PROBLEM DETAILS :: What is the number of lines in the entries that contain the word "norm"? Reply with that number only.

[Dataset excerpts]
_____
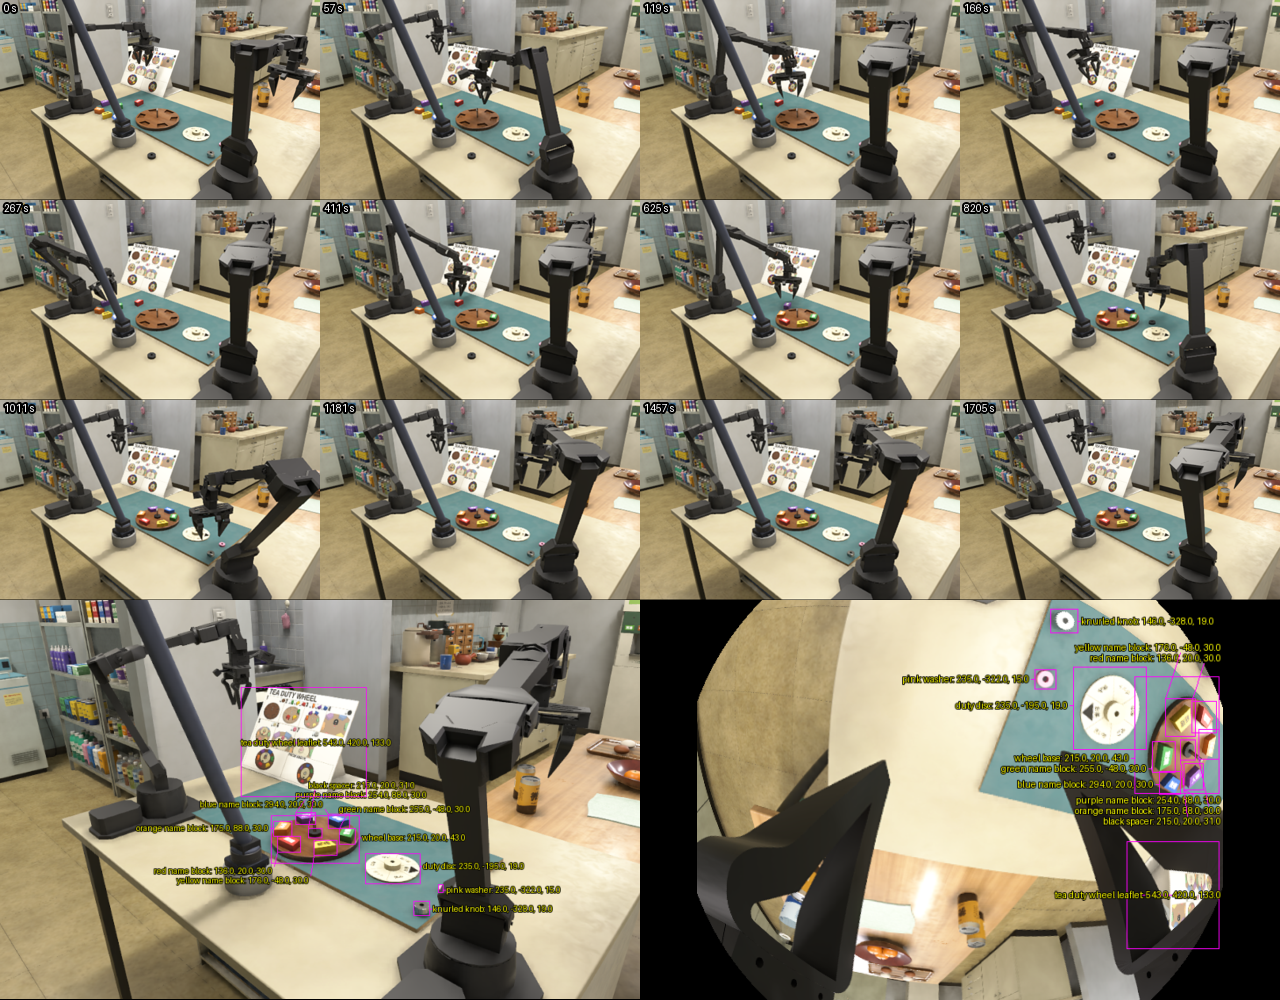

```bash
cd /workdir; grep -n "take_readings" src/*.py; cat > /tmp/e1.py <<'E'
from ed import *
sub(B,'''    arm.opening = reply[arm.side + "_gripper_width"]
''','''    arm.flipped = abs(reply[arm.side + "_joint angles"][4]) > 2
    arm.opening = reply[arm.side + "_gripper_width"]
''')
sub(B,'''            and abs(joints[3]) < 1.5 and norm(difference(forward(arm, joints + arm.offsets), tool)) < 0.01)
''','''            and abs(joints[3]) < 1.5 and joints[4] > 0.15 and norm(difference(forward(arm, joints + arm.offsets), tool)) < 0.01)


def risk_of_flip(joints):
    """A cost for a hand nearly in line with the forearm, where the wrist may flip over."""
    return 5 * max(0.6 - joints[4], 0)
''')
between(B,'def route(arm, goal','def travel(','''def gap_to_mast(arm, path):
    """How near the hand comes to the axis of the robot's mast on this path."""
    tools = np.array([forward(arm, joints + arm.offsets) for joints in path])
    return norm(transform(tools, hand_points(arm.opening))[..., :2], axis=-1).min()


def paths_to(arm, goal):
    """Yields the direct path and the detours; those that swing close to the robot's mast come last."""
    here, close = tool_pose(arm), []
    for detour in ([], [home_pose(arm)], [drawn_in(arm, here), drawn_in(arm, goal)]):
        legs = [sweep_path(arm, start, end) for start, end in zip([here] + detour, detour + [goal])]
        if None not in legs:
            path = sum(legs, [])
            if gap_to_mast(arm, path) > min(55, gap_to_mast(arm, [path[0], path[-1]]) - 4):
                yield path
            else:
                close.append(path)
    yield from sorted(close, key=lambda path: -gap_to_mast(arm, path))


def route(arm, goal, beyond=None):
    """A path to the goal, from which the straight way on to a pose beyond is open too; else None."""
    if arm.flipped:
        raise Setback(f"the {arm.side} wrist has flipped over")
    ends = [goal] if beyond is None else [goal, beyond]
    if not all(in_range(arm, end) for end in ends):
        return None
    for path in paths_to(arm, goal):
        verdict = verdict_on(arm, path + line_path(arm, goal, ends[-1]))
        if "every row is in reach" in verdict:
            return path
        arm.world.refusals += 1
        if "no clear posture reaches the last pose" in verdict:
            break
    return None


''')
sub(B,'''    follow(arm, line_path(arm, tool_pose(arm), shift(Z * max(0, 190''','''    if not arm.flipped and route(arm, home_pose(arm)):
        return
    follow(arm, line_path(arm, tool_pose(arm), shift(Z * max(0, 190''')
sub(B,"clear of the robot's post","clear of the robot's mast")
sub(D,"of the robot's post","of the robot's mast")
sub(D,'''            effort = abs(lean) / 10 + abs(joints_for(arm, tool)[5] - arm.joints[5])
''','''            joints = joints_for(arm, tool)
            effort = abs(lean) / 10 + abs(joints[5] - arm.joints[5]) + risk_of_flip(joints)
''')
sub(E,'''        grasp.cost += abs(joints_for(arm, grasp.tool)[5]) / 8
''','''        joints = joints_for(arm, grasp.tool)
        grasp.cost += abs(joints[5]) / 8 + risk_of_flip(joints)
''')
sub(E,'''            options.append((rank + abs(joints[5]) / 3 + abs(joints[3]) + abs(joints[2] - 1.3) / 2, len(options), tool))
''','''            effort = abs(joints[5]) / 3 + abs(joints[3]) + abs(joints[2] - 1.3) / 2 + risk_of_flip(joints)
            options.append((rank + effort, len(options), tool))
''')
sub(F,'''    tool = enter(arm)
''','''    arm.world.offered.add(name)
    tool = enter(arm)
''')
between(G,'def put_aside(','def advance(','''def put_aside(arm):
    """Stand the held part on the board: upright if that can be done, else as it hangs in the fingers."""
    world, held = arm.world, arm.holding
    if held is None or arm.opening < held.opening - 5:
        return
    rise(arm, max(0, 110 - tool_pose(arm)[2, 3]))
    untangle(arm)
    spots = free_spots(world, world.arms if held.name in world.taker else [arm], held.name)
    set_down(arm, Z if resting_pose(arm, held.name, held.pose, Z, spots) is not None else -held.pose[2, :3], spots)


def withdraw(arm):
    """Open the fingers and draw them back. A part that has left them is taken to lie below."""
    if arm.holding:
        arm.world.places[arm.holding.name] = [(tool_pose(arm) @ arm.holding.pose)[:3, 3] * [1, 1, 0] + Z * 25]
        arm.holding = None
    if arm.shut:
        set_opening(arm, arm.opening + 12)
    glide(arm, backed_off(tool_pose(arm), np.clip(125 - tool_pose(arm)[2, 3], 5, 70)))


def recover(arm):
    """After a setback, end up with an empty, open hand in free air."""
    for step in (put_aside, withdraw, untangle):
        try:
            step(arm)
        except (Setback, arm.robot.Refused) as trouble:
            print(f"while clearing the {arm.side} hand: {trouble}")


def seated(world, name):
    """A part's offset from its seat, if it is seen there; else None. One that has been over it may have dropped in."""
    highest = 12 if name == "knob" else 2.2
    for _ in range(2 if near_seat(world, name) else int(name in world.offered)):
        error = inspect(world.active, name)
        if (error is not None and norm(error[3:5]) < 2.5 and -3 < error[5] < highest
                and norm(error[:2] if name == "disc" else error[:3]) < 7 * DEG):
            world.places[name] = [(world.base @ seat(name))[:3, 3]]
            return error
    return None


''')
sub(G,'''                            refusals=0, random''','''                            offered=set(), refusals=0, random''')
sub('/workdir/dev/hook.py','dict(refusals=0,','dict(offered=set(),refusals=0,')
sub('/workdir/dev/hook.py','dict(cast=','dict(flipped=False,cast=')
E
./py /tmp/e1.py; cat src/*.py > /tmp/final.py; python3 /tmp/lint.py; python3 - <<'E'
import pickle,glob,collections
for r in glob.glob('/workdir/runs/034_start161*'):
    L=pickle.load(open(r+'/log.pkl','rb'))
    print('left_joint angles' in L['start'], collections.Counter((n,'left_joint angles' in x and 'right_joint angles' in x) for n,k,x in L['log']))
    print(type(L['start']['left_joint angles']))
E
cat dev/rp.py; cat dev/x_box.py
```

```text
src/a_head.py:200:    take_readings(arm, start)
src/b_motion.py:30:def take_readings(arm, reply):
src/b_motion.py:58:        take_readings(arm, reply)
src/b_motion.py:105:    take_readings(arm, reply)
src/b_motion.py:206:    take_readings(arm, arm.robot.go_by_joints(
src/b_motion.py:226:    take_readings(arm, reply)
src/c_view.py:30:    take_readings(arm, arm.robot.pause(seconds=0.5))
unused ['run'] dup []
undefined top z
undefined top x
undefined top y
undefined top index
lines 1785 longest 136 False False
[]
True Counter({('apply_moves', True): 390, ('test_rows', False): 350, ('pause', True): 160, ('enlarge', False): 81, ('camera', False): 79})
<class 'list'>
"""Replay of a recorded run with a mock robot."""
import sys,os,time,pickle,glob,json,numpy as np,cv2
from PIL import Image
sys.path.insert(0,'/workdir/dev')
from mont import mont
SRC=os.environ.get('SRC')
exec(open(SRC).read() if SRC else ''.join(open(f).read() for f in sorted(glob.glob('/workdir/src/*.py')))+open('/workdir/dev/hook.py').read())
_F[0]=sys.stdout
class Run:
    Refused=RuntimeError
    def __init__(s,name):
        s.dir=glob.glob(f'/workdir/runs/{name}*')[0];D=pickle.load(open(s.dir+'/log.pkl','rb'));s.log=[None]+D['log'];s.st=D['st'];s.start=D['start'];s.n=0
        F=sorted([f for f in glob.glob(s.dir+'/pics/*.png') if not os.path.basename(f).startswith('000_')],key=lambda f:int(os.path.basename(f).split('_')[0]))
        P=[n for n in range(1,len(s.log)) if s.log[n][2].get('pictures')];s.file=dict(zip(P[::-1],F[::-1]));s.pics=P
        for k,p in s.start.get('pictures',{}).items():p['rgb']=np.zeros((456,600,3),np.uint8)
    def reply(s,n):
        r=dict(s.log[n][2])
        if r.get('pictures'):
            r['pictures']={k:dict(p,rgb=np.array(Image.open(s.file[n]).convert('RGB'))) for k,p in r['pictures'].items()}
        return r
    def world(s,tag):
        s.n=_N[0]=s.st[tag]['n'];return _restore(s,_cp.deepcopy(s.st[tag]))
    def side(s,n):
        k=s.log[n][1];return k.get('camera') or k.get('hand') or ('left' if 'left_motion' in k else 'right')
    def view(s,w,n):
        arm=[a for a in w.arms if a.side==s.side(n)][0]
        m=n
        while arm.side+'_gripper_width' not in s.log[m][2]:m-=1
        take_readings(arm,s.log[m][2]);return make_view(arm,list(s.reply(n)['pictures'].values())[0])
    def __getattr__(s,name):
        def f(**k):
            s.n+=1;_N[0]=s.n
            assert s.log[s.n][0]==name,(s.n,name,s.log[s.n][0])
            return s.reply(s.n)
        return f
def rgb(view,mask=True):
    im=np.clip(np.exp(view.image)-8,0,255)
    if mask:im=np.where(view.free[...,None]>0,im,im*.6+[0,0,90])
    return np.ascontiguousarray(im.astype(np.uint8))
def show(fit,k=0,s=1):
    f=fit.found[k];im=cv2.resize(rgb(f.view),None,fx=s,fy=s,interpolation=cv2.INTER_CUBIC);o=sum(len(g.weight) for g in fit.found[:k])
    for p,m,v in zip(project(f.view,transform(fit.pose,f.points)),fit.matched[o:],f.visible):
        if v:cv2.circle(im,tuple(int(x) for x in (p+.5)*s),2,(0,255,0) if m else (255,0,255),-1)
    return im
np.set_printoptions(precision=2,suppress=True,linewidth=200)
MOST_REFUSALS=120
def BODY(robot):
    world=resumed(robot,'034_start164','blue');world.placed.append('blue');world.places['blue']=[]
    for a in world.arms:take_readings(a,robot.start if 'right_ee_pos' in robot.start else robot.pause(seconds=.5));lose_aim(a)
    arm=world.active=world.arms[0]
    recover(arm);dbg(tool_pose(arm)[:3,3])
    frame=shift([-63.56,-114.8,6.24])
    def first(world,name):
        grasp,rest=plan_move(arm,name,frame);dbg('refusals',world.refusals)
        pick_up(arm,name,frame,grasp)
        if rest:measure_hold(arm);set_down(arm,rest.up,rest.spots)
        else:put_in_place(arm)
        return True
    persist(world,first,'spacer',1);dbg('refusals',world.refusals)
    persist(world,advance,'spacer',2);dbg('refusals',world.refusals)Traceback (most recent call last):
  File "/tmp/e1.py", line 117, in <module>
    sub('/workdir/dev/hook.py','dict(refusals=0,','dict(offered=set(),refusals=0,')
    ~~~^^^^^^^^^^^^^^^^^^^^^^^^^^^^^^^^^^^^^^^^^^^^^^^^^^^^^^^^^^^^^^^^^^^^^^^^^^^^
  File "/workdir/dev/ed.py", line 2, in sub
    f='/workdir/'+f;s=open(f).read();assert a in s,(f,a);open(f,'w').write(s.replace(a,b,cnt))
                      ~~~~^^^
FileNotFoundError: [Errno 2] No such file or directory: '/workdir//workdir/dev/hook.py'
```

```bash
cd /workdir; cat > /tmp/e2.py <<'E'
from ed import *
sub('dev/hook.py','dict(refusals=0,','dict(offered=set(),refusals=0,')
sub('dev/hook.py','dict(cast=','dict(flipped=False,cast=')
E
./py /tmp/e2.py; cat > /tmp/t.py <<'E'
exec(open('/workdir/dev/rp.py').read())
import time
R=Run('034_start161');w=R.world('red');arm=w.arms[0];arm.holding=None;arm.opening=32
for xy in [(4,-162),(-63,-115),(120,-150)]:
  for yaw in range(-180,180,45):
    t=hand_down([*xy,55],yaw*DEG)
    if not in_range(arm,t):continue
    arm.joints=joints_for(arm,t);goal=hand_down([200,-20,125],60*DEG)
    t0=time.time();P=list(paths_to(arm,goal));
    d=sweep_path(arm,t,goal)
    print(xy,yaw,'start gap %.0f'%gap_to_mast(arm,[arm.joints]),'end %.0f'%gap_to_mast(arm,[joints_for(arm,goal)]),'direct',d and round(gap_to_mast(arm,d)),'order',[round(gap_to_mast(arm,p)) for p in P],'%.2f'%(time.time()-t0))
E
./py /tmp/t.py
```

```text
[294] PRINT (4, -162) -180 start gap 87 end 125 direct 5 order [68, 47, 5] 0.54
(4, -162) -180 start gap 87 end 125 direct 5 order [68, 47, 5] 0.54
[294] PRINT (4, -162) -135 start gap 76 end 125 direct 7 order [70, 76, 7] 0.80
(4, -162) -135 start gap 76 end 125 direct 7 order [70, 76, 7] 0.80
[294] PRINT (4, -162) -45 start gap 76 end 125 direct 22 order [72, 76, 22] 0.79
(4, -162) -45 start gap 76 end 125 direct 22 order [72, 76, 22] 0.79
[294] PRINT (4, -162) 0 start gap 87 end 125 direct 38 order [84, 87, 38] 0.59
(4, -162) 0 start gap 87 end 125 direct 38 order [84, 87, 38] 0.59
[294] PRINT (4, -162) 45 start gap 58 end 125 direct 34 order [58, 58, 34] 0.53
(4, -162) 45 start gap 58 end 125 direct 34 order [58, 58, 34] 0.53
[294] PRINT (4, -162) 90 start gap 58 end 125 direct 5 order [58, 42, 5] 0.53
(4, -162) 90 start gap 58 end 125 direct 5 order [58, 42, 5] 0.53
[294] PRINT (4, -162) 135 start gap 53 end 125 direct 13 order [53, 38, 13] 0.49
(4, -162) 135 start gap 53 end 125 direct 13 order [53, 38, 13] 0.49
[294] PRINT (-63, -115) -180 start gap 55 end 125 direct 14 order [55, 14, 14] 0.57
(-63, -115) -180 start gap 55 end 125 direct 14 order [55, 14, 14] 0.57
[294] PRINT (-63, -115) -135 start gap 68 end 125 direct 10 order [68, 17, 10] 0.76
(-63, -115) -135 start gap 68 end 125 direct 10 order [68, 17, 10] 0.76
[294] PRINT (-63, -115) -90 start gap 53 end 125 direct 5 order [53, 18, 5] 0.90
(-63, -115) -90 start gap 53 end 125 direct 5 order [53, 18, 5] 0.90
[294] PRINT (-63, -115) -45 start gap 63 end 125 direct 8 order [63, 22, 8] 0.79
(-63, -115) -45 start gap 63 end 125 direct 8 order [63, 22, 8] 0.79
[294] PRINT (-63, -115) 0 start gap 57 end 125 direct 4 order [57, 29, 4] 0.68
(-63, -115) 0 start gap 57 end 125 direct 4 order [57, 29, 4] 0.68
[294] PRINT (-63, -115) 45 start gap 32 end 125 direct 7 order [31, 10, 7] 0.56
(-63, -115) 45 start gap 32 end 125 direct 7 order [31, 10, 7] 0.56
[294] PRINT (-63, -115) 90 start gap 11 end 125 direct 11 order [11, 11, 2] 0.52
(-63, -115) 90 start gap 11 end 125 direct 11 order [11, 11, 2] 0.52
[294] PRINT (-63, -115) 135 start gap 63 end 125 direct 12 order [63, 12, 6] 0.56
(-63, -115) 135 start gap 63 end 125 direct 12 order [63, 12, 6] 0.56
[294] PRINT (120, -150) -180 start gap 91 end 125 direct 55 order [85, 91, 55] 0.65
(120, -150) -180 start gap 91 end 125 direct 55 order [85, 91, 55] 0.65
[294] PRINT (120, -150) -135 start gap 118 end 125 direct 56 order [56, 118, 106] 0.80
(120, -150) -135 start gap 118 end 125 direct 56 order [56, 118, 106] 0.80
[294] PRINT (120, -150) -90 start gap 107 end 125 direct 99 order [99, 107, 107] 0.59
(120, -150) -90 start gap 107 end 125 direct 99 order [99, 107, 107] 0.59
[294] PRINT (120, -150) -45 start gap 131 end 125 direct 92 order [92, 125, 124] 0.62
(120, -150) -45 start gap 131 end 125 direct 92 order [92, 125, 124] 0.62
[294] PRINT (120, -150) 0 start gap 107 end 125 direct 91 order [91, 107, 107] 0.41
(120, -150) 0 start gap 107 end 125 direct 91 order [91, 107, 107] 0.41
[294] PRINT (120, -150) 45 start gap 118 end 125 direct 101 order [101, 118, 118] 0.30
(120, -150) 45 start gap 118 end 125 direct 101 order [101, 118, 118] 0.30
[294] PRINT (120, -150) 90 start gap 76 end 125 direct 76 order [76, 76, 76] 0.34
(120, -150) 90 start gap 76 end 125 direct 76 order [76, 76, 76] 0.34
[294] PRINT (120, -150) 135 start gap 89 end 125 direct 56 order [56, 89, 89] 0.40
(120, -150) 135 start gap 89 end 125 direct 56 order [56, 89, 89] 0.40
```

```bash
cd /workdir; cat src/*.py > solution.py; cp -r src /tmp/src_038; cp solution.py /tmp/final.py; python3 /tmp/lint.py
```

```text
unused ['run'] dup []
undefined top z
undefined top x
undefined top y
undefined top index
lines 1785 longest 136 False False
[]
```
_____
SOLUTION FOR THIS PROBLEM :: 5